Fourth, increased antibiotic resistance may result. For example, Novartis’ Bt maize contains a marker gene, which codes for antibiotic resistance in E.coli. There is a risk that if animals or humans consume Bt maize-based products such as cattle feed or starch, some antibiotics would be rendered useless (Spinney 1999).

Fifth, vitamin toxicity from nutritionally enhanced crops may be an unintended consequence. When GM crops such as rice and rapeseed with high vitamin A concentrations are planted, there will be no way to distinguish them from normal crops, with the contingent risk of liver damage if too much vitamin A is consumed (Spinney 1999).

ETHICS

GMO and ethics issues centre among other things on patenting, cloning of life forms and biopiracy. These concerns have a direct bearing on achieving sustainable livelihoods and conservation of environmental resources. In Africa, many communities and consumers express ethical concerns about “playing god” as plants are transformed in unnatural ways and about the implications for traditional beliefs and values.

If not properly managed, gene patents could be instrumental in promoting and institutionalizing social inequity (Portfolio 21 2005, ERA 2005). Patenting genetic material traditionally available to a community, without allowing the community free use of the material or providing any return to the community, affects the fair and equitable distribution of resources, a necessity in the development of a sustainable society (ERA 2005). There is concern that the access and intellectual property issues related to “terminator gene” technologies will lead to increasing dependence on industrialized nations by African countries, and domination of world food production by a few multinational companies.

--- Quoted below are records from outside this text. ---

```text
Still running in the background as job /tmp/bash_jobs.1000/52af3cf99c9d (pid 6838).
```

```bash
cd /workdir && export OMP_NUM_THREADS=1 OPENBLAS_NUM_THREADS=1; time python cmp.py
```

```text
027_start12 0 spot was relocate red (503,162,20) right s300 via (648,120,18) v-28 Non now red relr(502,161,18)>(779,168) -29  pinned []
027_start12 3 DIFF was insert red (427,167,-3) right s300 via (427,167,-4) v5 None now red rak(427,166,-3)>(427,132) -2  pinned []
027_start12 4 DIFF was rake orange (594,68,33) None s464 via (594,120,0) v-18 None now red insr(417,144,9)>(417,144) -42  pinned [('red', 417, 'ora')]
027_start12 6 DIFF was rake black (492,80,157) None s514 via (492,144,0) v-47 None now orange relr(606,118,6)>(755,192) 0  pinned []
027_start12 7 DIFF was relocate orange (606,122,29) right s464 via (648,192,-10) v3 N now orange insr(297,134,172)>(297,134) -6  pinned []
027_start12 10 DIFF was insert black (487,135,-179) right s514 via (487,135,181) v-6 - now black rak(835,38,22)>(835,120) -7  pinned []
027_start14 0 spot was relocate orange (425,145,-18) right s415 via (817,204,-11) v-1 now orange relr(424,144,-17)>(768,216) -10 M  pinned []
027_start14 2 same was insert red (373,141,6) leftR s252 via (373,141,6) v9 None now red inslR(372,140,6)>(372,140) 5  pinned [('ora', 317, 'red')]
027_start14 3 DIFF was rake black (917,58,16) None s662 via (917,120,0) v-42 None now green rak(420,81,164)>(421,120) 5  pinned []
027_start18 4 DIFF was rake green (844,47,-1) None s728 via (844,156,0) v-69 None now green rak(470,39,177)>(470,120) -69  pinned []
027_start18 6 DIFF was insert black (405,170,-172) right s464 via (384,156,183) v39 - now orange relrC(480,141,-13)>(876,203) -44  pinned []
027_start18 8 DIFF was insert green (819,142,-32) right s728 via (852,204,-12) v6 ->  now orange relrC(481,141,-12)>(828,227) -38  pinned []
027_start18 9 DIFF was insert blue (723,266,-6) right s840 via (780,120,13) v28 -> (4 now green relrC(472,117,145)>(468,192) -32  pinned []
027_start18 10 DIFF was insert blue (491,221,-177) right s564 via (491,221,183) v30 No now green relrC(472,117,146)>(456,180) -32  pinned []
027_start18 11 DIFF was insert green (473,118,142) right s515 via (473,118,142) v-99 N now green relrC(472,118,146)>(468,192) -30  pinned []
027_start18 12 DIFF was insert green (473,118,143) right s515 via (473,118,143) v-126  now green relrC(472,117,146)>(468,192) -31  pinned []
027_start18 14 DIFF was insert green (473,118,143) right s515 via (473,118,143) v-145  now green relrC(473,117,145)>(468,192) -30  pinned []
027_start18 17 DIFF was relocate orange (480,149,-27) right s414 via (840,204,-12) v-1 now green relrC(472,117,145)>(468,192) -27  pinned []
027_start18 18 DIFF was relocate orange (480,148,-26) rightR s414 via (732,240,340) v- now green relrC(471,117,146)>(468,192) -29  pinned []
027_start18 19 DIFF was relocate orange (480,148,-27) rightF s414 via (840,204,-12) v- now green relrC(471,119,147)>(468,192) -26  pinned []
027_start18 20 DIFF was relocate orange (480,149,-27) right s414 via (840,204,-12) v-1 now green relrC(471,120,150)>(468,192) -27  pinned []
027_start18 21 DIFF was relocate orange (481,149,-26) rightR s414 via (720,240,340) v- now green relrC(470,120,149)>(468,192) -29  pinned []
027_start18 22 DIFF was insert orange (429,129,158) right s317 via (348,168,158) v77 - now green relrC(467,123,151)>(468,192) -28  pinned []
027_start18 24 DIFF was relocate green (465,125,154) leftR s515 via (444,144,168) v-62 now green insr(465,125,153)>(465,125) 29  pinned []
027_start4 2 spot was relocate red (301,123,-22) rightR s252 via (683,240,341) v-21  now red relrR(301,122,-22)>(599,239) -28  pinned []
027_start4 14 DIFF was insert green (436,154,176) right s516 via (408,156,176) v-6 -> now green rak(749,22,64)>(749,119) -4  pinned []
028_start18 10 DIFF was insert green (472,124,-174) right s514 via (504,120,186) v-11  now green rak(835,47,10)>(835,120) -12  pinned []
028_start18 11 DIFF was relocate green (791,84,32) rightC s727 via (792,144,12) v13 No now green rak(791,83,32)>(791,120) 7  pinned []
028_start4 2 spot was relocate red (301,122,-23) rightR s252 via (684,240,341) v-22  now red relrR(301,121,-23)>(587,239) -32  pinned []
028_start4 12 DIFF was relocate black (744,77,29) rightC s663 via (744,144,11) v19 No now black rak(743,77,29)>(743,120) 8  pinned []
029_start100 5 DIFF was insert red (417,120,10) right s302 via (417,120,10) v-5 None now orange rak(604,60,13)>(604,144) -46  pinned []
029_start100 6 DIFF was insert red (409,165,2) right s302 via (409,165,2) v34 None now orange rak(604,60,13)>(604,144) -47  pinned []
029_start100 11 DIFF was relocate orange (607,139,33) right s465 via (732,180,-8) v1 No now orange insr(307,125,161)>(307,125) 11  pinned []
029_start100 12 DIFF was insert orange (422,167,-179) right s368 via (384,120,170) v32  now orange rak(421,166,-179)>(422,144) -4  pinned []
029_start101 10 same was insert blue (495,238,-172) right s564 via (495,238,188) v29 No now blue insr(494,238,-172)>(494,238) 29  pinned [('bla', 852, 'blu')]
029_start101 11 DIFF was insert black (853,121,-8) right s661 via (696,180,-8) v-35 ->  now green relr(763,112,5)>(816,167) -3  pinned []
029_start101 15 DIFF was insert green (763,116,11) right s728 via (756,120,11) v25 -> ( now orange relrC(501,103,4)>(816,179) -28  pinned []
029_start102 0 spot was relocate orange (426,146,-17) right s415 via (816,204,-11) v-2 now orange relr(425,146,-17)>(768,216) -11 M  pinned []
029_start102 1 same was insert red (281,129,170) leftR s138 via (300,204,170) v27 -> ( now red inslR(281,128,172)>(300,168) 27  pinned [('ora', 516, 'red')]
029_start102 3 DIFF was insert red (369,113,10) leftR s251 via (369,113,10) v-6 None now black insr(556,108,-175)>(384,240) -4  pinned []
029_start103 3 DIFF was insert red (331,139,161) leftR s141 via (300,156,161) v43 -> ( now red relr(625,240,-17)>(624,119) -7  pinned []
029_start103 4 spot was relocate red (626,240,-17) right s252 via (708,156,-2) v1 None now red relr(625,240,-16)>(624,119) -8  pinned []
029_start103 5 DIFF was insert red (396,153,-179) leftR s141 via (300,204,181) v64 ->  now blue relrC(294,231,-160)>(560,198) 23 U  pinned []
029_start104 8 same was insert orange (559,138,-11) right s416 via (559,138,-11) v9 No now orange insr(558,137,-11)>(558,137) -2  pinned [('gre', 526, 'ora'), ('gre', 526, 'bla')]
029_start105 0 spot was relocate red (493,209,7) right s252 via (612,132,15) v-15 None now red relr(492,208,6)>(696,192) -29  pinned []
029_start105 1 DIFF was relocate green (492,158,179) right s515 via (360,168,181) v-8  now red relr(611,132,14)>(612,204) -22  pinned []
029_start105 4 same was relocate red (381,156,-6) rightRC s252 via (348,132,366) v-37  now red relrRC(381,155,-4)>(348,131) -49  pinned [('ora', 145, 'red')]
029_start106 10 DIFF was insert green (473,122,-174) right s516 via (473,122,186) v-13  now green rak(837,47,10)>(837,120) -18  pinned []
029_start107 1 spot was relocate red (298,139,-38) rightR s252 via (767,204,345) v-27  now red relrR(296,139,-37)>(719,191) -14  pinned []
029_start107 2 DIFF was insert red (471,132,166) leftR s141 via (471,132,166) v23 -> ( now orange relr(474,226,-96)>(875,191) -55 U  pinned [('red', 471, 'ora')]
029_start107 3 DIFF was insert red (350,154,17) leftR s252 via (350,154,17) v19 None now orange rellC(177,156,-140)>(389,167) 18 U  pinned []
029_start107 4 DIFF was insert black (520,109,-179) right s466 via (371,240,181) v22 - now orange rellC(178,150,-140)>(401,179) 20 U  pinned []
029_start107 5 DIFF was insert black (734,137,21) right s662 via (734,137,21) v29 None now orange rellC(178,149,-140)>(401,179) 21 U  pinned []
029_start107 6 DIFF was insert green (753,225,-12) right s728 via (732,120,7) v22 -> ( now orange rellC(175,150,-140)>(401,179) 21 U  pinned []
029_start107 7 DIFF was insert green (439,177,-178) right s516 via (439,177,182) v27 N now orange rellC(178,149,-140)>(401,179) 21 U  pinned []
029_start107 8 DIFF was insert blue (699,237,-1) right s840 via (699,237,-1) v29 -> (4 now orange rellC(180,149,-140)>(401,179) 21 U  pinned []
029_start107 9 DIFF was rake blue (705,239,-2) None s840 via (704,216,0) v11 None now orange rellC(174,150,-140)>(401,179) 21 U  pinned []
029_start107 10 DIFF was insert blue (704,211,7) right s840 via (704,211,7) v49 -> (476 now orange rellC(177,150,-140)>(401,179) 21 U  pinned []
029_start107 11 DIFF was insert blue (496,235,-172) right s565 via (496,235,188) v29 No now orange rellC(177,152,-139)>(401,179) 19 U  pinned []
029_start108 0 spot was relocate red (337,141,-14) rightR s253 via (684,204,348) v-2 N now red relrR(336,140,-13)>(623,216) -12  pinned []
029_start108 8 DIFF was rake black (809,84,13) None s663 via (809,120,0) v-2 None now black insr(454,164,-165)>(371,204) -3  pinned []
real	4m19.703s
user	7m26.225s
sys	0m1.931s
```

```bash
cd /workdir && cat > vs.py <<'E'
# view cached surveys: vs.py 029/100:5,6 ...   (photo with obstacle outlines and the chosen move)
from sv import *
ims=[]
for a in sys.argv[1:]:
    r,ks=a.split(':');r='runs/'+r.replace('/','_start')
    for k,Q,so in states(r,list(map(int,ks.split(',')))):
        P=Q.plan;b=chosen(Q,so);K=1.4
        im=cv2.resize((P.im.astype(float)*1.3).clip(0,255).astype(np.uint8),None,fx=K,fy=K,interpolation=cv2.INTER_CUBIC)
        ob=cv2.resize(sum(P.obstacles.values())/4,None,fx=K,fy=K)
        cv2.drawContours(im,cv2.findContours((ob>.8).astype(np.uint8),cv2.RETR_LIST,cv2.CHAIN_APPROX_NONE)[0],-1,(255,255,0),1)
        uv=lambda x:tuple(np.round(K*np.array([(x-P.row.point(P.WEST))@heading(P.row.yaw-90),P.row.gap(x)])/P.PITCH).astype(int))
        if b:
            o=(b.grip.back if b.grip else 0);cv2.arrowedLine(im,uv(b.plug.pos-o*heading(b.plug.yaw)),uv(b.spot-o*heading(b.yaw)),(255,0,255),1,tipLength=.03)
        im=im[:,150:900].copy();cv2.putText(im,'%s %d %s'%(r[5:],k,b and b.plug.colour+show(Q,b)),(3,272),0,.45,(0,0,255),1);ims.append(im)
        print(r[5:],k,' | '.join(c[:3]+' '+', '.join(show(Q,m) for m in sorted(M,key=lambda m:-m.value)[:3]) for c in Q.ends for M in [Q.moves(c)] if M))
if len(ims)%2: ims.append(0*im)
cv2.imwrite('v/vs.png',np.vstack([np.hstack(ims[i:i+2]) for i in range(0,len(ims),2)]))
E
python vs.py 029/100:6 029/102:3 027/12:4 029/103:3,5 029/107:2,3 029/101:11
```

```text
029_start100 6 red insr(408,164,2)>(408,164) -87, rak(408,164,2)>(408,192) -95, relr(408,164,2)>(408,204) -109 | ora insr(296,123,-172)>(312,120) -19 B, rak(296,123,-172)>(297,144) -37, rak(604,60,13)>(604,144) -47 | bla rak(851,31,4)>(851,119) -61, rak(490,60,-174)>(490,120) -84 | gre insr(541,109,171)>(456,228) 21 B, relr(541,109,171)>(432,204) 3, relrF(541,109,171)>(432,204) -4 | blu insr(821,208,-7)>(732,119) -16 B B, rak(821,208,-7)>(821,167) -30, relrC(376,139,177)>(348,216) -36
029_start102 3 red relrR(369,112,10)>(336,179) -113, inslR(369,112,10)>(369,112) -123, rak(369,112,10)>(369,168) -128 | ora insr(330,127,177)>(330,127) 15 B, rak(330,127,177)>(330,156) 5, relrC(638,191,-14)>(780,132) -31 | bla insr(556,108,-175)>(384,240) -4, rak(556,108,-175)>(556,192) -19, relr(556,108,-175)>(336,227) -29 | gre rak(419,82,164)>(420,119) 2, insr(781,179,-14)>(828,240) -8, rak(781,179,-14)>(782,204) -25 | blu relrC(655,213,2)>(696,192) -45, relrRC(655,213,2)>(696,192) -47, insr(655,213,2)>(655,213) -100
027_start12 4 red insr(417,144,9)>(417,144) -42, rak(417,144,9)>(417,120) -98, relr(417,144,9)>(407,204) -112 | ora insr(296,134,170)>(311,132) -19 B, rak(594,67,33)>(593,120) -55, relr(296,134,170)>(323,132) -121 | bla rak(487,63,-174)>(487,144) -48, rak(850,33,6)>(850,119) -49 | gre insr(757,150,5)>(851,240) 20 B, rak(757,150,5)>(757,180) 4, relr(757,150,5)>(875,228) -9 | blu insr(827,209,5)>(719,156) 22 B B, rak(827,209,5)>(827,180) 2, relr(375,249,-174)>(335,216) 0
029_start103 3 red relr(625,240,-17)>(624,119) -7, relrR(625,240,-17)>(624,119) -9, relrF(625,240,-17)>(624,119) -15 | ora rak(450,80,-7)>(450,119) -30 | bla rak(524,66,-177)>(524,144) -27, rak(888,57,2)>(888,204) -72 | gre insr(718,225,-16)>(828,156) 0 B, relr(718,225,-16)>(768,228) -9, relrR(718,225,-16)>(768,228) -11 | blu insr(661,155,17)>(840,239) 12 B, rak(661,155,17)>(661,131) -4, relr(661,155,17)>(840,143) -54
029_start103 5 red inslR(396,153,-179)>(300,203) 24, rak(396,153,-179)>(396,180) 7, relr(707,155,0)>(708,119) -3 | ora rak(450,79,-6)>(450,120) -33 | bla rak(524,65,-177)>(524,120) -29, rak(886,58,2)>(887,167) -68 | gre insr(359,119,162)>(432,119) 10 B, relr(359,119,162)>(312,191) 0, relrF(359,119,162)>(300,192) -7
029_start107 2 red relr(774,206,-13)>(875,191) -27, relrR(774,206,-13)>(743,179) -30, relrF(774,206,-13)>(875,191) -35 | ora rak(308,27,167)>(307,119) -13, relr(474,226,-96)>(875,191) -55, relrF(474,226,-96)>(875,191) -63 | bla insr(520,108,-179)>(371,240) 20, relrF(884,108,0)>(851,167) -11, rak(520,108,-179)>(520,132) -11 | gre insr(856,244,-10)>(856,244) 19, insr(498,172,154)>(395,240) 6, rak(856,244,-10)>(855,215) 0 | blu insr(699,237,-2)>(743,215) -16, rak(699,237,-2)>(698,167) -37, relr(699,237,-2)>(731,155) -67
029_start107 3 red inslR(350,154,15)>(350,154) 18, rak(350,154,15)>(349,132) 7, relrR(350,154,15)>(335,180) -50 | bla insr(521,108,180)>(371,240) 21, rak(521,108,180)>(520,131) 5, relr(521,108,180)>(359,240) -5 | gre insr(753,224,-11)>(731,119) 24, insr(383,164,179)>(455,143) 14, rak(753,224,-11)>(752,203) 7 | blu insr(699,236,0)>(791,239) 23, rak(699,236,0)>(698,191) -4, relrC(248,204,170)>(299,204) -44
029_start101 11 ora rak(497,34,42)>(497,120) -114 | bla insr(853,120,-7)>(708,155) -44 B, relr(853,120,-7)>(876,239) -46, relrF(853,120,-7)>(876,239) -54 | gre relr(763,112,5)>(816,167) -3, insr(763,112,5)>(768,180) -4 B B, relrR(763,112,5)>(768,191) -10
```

Biopiracy is also of growing concern, particularly as many African countries lack the legislative and enforcement systems to control illegal extraction of genetic resources. Additionally, the benefit sharing systems for the use of these assets and of traditional knowledge are poorly developed.

The issues of proprietary science have complicated the ethical and safety issues of GM technology. In particular there are challenges around reconciling the rights of product developers with those of consumers. Many public protests have centred on ethical or ecological grounds, the uncertainty about the impacts of the technology, and the public right-to-know and to have access to information, including through labelling.

In several countries, concerns have been raised as to whether “the technology is tantamount to playing god, interfering with nature, contrary to local ethics and also whether gene insertion would play havoc with the totem system that lies at the heart of local cultural association” (Mohamed-Katerere 2003).